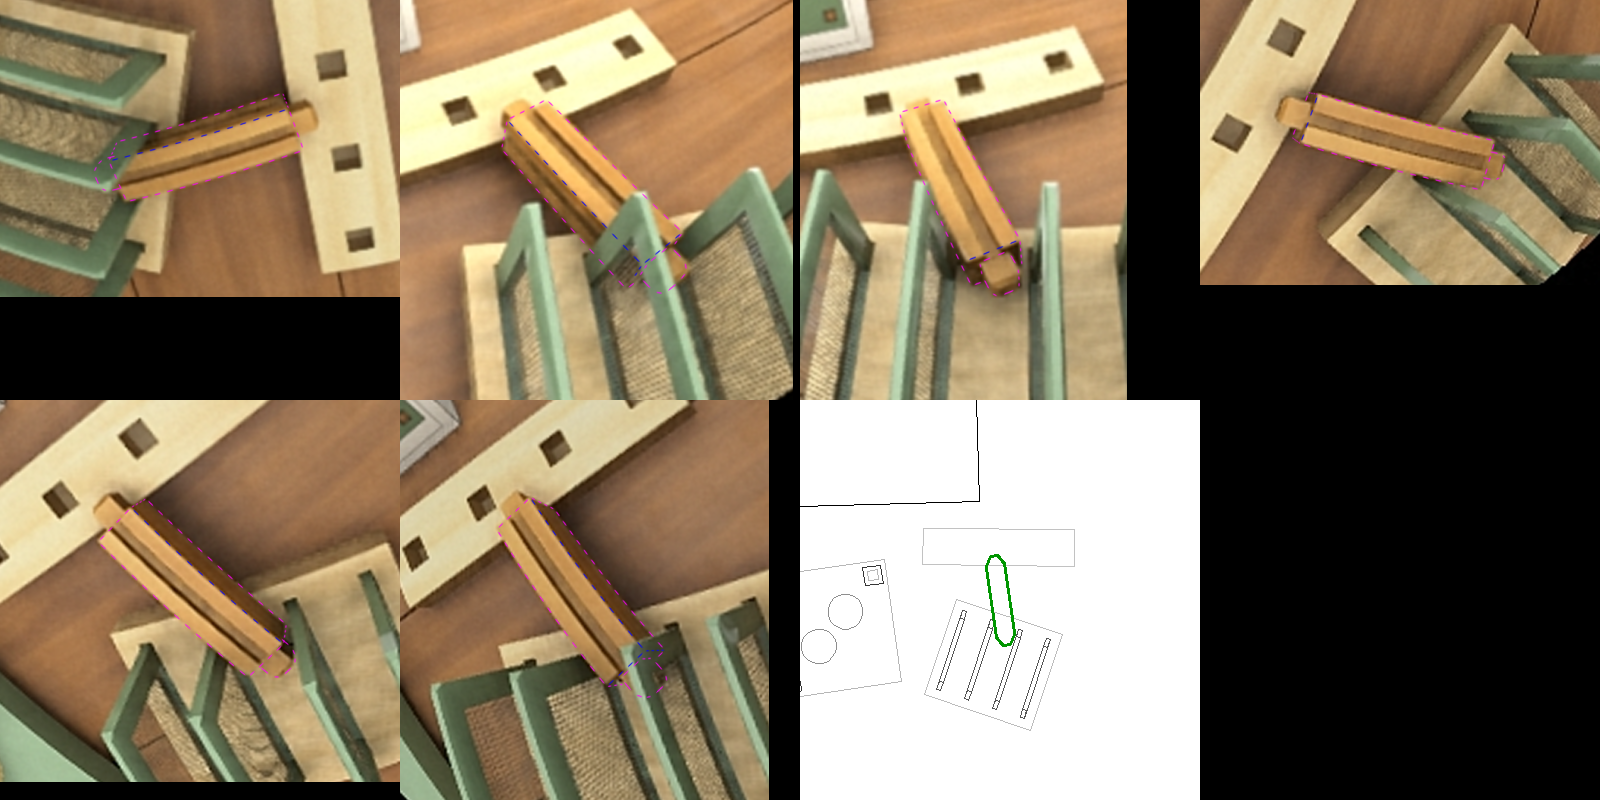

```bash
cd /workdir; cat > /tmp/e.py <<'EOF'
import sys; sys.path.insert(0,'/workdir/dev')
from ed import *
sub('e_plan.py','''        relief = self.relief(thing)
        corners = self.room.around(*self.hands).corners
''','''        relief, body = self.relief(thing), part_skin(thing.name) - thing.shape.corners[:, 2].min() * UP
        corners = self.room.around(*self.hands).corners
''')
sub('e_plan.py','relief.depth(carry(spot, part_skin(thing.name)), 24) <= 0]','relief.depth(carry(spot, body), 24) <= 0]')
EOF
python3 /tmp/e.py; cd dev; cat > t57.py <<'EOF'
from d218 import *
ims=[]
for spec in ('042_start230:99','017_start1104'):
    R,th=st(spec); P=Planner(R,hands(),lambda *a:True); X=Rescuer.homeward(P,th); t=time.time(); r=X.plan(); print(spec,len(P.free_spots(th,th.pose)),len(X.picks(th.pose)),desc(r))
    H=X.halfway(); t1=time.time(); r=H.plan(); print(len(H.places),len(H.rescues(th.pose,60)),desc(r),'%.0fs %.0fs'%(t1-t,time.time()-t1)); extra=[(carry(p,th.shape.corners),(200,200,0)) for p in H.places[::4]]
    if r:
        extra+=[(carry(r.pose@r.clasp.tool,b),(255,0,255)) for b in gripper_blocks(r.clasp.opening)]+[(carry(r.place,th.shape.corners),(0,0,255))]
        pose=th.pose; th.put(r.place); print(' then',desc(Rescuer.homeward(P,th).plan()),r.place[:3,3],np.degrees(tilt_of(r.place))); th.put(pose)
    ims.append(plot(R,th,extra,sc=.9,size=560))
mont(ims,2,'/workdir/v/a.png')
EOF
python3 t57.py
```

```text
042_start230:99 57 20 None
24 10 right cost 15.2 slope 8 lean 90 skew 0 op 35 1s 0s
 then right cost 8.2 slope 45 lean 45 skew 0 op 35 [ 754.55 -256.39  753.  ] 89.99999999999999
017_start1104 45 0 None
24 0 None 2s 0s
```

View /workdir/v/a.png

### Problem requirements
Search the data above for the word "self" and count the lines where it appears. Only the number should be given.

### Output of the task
4